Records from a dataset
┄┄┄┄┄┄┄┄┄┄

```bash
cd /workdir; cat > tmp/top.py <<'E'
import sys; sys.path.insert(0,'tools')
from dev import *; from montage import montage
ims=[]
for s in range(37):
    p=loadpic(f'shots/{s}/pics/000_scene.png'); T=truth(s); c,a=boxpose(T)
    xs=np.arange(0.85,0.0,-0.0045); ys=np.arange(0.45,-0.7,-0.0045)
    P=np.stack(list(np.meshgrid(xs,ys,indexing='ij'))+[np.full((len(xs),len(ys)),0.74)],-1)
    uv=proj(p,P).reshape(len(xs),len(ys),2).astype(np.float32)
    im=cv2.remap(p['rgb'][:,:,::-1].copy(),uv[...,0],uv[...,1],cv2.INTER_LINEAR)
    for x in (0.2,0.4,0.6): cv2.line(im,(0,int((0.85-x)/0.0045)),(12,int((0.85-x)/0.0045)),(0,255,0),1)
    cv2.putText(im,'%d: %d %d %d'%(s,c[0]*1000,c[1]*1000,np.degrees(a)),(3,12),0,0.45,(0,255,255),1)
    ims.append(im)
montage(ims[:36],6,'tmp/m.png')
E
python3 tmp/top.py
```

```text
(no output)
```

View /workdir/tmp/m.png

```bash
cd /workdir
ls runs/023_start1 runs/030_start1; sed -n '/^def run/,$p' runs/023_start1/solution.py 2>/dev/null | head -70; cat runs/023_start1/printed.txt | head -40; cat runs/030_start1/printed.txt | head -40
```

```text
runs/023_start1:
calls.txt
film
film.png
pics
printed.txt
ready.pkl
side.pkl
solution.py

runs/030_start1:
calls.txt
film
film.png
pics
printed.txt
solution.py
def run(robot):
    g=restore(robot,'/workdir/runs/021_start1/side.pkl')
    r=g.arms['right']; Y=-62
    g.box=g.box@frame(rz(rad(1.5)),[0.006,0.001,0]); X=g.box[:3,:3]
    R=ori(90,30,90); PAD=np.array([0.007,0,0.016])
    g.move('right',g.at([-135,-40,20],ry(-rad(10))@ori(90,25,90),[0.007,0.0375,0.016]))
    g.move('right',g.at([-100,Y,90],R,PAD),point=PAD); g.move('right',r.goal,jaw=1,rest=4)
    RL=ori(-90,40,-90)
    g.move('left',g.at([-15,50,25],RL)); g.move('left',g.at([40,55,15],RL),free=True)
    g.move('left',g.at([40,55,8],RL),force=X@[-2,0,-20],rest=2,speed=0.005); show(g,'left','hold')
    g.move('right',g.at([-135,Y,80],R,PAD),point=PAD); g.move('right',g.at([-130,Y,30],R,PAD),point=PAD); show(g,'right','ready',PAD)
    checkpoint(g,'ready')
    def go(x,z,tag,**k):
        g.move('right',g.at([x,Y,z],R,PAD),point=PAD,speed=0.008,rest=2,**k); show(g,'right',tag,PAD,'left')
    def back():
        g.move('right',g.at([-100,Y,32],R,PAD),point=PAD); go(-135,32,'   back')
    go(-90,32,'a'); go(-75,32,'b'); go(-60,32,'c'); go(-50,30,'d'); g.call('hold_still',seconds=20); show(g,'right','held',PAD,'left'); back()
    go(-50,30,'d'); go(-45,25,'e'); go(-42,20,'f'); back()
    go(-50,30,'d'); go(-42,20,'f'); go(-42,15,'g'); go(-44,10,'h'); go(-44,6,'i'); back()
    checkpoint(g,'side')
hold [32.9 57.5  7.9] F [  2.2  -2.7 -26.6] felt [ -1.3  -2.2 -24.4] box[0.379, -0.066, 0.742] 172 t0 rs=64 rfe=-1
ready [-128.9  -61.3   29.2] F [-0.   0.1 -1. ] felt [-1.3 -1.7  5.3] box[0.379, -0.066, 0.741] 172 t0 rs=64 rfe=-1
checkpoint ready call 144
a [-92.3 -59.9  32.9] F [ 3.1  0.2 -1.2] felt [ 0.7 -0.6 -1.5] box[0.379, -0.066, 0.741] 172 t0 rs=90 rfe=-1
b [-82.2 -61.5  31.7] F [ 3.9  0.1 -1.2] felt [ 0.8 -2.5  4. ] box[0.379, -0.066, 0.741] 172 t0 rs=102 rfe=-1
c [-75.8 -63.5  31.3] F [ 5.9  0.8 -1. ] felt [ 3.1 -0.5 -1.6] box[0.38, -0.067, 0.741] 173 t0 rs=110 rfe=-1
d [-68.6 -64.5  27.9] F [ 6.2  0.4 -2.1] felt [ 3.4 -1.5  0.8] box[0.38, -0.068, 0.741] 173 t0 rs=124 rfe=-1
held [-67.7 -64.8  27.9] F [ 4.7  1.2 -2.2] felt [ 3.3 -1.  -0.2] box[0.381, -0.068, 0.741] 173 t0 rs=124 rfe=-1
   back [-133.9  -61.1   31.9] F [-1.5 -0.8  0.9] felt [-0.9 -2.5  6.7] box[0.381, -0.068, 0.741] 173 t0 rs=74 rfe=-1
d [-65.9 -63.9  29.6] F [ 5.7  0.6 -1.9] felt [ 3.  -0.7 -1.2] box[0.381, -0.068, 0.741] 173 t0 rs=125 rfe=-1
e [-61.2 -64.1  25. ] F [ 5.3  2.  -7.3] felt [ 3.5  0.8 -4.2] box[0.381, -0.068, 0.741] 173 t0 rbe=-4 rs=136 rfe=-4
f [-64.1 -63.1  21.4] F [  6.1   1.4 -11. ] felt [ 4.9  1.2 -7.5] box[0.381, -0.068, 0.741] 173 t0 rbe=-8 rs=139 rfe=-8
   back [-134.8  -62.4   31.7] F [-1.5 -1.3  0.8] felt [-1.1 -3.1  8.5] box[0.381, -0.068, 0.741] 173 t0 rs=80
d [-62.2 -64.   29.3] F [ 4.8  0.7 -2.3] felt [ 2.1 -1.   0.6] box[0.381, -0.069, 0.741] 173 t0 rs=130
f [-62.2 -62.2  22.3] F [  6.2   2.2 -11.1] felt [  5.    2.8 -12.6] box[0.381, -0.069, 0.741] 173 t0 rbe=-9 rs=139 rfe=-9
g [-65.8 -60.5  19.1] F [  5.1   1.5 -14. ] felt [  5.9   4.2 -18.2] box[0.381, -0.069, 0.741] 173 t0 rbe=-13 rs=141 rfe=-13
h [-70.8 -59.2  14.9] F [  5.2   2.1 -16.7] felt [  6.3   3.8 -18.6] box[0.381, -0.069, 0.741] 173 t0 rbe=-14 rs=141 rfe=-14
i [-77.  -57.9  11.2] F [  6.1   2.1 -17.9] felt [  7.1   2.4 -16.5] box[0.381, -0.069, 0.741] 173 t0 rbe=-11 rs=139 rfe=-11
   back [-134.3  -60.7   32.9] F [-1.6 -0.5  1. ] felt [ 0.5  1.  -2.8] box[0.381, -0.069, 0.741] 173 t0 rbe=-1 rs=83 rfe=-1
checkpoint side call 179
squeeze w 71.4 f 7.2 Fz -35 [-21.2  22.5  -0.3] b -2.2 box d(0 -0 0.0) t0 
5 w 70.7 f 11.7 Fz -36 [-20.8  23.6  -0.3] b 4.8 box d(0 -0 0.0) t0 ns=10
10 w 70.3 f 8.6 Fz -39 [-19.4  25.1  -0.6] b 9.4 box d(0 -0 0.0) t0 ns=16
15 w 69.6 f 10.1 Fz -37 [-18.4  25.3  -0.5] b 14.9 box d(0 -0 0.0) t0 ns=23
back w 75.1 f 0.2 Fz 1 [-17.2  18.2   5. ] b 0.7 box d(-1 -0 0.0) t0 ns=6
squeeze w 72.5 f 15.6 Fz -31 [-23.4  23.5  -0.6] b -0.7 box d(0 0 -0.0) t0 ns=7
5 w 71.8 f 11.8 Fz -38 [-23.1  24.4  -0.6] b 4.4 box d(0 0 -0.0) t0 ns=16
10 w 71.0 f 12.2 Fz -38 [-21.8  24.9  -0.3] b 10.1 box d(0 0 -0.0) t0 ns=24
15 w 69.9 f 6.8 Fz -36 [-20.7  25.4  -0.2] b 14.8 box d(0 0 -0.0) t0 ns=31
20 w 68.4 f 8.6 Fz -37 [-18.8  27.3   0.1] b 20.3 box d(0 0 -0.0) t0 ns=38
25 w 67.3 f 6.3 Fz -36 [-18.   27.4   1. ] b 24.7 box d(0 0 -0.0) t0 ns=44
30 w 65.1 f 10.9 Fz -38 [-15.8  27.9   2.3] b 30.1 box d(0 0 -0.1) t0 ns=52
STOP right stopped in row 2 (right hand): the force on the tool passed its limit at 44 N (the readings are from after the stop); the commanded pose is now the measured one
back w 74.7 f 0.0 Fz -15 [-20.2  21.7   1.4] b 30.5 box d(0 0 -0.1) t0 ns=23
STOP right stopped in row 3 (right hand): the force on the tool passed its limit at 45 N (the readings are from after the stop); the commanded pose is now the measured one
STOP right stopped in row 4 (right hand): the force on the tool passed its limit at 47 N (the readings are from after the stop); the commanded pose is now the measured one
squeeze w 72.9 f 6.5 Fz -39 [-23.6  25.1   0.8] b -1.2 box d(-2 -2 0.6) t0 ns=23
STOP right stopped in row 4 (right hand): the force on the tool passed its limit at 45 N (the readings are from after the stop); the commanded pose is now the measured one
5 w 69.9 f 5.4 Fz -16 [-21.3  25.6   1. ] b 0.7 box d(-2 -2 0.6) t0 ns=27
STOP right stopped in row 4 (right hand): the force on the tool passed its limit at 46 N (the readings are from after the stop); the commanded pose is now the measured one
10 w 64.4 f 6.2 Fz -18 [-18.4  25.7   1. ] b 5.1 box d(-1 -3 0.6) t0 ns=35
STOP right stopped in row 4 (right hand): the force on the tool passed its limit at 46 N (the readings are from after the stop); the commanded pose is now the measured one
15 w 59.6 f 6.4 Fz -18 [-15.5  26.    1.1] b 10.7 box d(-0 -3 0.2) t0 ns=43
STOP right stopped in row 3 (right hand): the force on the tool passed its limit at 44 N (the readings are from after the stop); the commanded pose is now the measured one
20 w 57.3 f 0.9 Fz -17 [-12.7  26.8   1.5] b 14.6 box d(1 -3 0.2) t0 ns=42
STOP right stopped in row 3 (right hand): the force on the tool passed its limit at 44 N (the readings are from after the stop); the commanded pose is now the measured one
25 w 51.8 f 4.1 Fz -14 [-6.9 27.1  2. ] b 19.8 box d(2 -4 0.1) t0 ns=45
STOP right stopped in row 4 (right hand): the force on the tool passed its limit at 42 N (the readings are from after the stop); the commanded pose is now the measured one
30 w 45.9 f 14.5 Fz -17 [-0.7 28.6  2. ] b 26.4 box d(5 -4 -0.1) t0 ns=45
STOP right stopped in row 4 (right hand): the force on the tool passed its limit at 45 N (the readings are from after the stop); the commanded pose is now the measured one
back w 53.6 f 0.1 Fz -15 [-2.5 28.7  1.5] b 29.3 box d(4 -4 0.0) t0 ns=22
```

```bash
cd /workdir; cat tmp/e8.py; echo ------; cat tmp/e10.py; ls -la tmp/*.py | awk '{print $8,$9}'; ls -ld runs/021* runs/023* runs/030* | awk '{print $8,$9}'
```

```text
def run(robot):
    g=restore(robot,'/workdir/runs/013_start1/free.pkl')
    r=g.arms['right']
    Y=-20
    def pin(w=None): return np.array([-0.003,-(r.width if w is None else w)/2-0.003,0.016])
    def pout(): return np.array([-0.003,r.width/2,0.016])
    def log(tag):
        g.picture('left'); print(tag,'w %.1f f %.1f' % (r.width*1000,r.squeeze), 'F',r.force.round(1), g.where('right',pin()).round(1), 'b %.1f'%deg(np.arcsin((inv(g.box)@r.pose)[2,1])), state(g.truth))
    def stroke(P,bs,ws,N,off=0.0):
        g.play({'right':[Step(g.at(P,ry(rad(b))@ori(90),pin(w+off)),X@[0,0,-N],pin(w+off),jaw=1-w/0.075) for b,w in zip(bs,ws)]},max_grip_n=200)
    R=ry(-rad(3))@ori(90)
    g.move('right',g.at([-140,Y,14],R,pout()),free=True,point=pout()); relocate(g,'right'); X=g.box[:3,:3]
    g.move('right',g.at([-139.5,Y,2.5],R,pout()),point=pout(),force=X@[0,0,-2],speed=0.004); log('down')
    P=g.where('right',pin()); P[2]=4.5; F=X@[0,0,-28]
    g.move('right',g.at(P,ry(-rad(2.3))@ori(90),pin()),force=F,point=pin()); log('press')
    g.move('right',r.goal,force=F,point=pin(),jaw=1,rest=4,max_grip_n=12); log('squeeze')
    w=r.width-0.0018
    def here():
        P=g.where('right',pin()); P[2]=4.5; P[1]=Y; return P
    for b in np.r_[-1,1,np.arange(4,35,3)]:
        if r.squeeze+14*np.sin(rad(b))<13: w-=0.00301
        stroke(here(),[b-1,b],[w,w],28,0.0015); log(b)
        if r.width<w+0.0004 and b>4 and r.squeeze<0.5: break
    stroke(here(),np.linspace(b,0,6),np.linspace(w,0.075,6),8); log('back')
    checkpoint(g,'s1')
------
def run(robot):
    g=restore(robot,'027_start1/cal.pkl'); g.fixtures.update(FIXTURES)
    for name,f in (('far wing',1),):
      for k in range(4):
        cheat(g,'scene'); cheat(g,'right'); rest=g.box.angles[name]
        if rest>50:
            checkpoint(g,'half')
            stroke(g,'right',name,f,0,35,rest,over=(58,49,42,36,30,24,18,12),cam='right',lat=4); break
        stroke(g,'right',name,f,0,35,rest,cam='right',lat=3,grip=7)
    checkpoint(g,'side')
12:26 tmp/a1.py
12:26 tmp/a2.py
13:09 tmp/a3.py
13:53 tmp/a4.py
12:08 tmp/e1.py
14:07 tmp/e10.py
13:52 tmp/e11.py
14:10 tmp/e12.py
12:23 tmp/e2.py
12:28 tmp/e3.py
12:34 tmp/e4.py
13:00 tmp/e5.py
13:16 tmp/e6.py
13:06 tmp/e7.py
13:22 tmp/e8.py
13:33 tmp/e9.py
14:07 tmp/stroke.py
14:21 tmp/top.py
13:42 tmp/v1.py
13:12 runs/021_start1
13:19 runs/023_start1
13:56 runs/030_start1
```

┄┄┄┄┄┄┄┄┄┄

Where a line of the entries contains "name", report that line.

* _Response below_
    for name,f in (('far wing',1),):
        cheat(g,'scene'); cheat(g,'right'); rest=g.box.angles[name]
            stroke(g,'right',name,f,0,35,rest,over=(58,49,42,36,30,24,18,12),cam='right',lat=4); break
        stroke(g,'right',name,f,0,35,rest,cam='right',lat=3,grip=7)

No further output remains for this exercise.